Focused on game play

The development of computer games has displayed enormous potential. That is mainly due to their exponentially growing possibilities of their visual engines. But after such a rapid growth of technical innovations, it is time now to concentrate on the player. Their affective tie to game play and teammates is the the key to success of a game.

Emotional game concepts

The gamer's emotional involvement is way more diverse than one would believe after having witnessed the dominating media coverage on shooter games. How about non aggression-based concepts, that demand affectionate devotion instead of head shot training sessions? There are indeed uninvested areas when it comes to research on narrative and emotional intellience of game concepts Showing ways and means here is a core interest of this symposium.

Aim of the event

Strategies of emotional involvement for gamers in different game genres shall be reflected critically, performed by way of example and tested practically - from classic pc games and mobile games to pervasive gaming.
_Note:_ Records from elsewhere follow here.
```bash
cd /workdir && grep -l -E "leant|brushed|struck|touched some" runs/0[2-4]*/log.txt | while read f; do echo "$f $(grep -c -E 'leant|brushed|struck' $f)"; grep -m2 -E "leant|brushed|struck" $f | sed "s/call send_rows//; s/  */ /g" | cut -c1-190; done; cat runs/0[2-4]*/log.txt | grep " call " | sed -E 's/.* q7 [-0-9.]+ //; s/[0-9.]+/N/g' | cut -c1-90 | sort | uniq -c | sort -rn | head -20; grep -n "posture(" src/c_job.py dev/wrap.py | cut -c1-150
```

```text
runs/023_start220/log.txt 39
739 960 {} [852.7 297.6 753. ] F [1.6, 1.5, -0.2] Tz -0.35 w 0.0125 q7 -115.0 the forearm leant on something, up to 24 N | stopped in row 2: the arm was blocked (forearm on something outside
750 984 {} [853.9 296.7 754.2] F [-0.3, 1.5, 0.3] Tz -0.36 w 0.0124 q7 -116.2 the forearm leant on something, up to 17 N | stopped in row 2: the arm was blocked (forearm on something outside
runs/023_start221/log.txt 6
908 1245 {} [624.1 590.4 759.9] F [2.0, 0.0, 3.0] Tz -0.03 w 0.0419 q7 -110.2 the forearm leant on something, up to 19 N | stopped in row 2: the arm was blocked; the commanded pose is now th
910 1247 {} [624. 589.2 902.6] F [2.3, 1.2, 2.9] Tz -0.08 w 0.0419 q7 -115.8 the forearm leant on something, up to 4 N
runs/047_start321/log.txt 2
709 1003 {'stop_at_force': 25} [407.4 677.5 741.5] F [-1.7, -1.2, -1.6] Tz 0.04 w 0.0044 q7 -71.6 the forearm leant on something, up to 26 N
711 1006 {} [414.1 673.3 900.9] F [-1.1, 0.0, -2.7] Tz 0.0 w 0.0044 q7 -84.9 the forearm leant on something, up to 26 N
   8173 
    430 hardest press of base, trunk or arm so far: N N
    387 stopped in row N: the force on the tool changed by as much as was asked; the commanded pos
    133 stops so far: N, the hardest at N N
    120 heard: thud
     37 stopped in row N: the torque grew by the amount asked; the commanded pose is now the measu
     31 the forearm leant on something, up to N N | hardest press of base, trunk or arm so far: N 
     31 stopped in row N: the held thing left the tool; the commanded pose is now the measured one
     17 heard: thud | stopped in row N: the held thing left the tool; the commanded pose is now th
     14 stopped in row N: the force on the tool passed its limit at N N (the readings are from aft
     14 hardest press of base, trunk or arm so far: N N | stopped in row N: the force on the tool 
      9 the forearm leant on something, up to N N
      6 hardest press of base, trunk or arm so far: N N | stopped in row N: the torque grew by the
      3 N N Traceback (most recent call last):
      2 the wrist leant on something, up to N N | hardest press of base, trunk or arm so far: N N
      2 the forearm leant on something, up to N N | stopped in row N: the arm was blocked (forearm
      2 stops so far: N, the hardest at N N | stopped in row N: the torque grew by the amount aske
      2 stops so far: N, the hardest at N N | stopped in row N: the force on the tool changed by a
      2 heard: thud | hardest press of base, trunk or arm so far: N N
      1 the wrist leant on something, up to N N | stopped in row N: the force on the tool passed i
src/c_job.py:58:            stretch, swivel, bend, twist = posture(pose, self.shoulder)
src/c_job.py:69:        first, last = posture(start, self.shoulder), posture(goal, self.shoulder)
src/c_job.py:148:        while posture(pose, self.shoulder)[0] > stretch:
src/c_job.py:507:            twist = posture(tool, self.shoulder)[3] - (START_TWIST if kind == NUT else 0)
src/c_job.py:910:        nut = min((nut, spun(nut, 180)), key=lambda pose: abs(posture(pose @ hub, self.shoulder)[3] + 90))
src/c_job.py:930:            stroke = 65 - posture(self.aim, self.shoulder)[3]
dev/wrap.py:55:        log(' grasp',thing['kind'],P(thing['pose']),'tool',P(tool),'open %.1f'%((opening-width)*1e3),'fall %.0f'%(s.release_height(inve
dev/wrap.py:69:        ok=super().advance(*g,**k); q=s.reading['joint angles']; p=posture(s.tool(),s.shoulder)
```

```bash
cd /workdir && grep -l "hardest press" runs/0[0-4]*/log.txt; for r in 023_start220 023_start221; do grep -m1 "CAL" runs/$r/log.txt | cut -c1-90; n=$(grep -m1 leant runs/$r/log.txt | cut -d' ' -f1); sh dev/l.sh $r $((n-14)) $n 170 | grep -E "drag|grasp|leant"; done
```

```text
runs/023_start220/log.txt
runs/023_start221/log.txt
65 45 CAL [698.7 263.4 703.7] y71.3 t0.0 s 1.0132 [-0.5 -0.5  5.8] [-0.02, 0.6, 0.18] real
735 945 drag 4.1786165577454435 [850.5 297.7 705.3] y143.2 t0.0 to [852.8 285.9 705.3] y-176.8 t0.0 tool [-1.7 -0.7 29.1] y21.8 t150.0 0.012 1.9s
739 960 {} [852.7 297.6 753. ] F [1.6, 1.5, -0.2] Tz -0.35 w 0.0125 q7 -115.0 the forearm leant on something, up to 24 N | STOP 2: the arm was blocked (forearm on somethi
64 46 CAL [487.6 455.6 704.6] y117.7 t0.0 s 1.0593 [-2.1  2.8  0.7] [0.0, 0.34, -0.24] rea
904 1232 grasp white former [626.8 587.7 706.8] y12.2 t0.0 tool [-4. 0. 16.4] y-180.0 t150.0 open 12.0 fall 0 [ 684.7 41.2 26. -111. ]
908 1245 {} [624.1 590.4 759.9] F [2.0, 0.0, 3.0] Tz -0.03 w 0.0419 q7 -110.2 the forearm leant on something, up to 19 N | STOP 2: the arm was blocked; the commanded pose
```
Projects, which have evolved out of art projects and questions of media pedagogy, will attract interest. Bringing together theory and artistic practice is a decisive criterion for the design of the event.

Horst Konietzny

University of Applied Sciences, Department of Design, AG MOX


Emotional Gaming

Networks

The cultural phenomenon of gaming can be described as cross-media, trans-individual and open process of interaction. Furthermore it is characterised by its non-traditional spatial and temporal nature, which shifts between technical, strategical and and theatrical 'acting', by alterable collective networks of designers/players superimposing each other and differing within themselves. The dynamic distribution of 'gaming power' to complex de-centralized networks of disparate individuals, apparatuses, and media authorities is able to dissolve the apparently rigid borders between production and consumption, as well as those between technical effectiveness, economic efficiency, and affective-performative dispositions. This becomes evident by the interweaving of functional action - which is constitutive not only for the game design process but also for the gaming process - performative testing and playful 'maneuvering with relish' as main aspect of a comprehensive distributed game aesthetic.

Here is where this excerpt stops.